Technical information
- Licensing authority: FCC
- Facility ID: 71537
- Class: A
- ERP: 6,000 watts
- HAAT: 11.0 meters (36.1 ft)
- Transmitter coordinates: 41°33′12″N 72°39′29″W﻿ / ﻿41.55333°N 72.65806°W

Links
- Public license information: Public file; LMS;
- Webcast: Listen live
- Website: www.wesufm.org

= WESU =

WESU is a college/community non-commercial FM radio station owned by Wesleyan University and licensed to Middletown, Connecticut.

==History==
It was founded in 1939 as an unofficial AM carrier current campus radio station in the basement of Clark Hall. Upon gaining recognition, the station operated under the unofficial call sign WES. In the 1950s, the call sign became WESU. Then on February 25, 1961, it began operating an FM station at 88.1 MHz, eventually abandoning the AM station. Between 1967 and 1990, WESU was owned and operated by an independent student group, the now-defunct Wesleyan Broadcast Association, Inc.
Today, it is owned by the Trustees of Wesleyan University, and operated by students and community volunteers. In 1999, the station moved offices and studios from the basement of Clark Hall to its current location next the Wesleyan Argus on 45 Broad Street.

Asked in 2020 whether WESU is not the oldest college radio station in the United States, its station manager Benjamin Michael gave an explanation of the complexities of what counts as a "college radio station" and then stated that WESU is "the last of the original student-owned and student-operated stations."

==Programming==
WESU operates 24 hours a day. Until 2004, WESU's format had been entirely freeform, with DJs and student staff having complete freedom to program what they wanted. The university then announced its intention to seek an affiliation with National Public Radio (NPR), and to change the station's daytime format. Douglas Bennet, then president of Wesleyan University, was a former president of NPR. The station now broadcasts news and information shows during the day. Nights and weekends, WESU continues to operate as a free-form station.

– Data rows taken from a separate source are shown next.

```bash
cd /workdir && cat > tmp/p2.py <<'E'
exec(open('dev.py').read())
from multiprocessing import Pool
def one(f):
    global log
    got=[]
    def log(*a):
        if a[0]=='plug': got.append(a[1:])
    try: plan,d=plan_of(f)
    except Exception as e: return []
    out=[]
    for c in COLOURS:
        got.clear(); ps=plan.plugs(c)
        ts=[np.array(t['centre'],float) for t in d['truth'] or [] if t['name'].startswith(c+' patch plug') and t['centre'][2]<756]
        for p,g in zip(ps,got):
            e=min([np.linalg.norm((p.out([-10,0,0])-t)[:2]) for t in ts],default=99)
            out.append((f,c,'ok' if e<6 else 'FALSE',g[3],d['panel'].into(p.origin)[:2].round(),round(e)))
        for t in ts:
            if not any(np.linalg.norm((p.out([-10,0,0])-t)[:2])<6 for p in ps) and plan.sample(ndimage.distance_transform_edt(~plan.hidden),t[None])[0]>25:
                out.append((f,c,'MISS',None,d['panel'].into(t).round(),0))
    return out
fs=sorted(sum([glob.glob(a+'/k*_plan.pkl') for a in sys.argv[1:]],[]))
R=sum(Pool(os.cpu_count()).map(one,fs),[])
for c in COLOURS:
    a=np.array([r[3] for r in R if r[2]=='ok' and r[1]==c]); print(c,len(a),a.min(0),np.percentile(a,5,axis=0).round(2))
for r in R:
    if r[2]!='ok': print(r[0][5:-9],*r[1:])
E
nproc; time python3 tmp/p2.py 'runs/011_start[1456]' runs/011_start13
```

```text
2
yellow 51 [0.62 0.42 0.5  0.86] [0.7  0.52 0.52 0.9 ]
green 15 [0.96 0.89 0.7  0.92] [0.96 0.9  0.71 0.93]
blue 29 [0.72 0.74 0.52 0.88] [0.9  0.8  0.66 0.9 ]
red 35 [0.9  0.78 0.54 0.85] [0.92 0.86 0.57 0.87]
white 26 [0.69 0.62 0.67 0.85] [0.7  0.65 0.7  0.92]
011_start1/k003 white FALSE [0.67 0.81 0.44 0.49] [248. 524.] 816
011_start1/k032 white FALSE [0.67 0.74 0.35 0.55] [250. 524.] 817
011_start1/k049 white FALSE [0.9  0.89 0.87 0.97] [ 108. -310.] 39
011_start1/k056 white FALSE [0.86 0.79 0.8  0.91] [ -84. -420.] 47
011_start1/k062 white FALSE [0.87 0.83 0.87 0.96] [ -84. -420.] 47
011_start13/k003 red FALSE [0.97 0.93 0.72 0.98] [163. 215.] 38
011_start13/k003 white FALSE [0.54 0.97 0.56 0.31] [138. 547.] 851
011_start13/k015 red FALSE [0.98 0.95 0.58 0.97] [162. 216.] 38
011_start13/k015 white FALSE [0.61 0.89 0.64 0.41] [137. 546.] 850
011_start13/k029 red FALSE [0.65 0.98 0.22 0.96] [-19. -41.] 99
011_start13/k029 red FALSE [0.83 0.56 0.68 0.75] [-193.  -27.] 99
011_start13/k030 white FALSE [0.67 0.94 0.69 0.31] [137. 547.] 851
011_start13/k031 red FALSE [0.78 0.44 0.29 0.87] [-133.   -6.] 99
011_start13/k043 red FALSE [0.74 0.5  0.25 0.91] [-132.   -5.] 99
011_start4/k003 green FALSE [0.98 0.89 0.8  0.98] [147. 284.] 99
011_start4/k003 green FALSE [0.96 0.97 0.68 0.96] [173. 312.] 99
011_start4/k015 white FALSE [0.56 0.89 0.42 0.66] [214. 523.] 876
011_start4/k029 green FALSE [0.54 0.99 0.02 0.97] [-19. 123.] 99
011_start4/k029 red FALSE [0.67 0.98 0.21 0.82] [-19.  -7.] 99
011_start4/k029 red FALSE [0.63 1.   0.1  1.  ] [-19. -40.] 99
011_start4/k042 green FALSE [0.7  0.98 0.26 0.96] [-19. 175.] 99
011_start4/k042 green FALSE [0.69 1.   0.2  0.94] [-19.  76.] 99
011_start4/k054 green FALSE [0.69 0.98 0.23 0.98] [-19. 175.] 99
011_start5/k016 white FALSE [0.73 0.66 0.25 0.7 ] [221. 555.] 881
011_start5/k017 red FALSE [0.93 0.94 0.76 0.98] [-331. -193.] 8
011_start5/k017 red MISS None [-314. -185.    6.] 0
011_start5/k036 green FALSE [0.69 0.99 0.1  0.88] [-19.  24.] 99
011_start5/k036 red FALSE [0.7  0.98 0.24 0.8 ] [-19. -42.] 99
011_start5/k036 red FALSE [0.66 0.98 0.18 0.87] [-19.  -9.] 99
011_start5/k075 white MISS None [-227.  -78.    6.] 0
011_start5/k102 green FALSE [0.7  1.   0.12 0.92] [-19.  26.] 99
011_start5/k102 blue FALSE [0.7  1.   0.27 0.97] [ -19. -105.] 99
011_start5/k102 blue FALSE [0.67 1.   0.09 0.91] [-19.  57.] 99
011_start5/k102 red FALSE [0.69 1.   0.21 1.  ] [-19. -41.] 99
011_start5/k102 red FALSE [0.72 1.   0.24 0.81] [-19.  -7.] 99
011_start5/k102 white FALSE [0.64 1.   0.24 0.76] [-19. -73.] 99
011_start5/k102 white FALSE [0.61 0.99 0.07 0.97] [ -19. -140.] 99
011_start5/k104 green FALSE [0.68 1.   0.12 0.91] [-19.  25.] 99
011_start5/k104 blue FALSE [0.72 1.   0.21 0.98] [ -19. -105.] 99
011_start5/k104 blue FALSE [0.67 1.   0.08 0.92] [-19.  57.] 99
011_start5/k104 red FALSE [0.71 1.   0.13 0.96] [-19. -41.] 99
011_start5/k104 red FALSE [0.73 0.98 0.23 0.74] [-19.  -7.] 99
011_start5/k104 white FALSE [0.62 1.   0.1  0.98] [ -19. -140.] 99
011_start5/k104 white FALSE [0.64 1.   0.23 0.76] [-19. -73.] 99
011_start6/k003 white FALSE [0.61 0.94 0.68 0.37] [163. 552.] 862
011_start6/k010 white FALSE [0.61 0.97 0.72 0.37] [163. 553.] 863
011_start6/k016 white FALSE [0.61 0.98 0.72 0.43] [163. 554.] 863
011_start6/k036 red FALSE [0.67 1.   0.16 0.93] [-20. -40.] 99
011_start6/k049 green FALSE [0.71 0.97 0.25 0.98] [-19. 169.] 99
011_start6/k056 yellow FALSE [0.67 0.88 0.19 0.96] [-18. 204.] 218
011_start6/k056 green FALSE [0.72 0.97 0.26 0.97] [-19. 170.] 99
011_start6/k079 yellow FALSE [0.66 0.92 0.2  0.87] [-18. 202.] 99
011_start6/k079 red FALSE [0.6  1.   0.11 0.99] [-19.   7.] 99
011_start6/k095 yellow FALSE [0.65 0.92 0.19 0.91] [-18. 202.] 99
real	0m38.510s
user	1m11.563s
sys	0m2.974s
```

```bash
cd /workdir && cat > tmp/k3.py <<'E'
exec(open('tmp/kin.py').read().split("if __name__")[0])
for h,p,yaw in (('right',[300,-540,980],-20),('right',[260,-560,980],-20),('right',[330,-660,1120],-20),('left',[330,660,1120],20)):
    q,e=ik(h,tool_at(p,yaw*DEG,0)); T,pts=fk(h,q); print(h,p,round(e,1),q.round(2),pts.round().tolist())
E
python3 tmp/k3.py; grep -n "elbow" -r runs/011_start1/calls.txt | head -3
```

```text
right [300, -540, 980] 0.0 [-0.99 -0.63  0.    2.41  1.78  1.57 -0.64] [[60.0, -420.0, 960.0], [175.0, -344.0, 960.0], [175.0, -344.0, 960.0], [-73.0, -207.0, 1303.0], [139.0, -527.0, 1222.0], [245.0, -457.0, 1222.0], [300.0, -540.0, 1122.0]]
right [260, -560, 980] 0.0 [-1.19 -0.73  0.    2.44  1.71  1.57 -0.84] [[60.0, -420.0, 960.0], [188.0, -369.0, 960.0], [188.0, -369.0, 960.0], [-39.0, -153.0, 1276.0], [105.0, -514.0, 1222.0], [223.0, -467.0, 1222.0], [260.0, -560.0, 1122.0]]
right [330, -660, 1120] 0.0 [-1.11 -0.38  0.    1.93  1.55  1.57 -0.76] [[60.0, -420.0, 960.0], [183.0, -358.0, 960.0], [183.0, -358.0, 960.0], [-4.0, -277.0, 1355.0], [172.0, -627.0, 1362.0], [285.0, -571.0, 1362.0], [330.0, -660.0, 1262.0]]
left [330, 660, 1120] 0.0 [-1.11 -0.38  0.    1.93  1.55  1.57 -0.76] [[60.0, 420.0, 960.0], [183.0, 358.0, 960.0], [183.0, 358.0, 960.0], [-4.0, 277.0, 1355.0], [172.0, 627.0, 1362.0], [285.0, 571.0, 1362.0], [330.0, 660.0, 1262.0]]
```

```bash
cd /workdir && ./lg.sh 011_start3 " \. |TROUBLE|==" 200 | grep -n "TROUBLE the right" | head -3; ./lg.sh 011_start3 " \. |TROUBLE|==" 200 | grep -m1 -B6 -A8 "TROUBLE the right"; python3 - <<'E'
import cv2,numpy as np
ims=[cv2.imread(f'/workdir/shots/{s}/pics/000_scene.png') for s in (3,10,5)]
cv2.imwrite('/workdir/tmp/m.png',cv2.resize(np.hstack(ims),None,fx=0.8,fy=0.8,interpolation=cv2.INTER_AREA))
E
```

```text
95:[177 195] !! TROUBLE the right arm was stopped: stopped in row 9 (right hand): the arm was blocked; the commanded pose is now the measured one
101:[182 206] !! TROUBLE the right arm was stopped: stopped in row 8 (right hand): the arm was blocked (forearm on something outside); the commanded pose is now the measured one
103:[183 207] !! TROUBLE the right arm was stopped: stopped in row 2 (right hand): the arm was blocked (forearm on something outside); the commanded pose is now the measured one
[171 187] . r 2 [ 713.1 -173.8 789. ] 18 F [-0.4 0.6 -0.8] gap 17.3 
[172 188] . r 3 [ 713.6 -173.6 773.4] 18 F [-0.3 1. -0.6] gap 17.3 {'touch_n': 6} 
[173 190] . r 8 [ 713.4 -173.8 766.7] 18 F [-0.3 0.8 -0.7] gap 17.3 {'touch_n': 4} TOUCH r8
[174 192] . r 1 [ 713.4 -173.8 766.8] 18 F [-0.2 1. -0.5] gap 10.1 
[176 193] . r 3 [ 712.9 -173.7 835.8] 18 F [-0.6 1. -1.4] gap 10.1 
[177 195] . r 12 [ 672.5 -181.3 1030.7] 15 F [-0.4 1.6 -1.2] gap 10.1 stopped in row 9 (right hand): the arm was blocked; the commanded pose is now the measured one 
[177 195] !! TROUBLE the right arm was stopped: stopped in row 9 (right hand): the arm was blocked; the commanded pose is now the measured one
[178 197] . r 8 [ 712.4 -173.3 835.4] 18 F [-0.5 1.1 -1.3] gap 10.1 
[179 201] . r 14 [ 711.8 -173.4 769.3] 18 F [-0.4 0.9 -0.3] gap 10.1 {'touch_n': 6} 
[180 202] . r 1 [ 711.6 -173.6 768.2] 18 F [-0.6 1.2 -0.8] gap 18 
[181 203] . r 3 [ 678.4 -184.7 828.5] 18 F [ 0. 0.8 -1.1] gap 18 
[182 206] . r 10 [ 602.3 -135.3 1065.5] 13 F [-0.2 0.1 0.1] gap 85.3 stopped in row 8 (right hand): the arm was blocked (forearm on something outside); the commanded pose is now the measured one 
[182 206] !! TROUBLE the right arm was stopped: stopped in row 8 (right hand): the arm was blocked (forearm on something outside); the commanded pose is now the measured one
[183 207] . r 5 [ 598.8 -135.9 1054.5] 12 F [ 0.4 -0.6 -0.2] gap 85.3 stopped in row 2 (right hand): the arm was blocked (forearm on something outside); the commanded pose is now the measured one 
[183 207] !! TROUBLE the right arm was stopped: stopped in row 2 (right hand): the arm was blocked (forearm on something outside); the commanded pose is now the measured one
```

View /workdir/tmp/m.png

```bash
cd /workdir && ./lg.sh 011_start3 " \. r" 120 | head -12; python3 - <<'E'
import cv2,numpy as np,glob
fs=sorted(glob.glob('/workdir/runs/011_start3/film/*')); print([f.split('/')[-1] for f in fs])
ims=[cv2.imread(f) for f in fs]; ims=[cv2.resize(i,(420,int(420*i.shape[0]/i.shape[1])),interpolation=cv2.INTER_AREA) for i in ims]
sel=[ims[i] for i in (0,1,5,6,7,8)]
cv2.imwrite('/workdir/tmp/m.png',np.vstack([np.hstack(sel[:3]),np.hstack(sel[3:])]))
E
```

WESU broadcasts with 6,000 watts effective radiated power (ERP), circular polarization, from the top of Wesleyan University's Exley Science Center in Middletown. The programming is a mix of freeform music, National Public Radio, Public Radio International (PRI) and Pacifica Radio Network programs. From NPR and PRI, WESU airs Morning Edition, Diane Rehm, The Takeaway, Weekend Edition, The Best of Car Talk and Science Friday. From Pacifica, it broadcasts Democracy Now!, Free Speech Radio News, The Ralph Nader Hour and Exploration in Science with Dr. Michio Kaku. The station airs Connecticut-made programs like The Jack Sullivan Radio Show, DEAD AIR with Uncle John and Acoustic Blender with Bill Revill. Most hours during the day, it airs NPR News at the beginning of the hour.

The radio station was featured in a plot on the TV comedy series "How I Met Your Mother." At the end of the episode "The Possimpible", Ted Mosby (played by Josh Radnor) is deleting his work experience at the radio station from his resume.

==Notable alumni==
- Doug Berman - Producer of Car Talk and Wait Wait… Don't Tell Me!.
- John Perry Barlow - former lyricist for the Grateful Dead.
- Pete Ganbarg (also known as Pistol Pete)(Music Director - 1986 - 1988) - President Of A&R for Atlantic Records
- Damian Hess (also known as MC Frontalot) - Disc jockey of Nerdcore hip hop fame.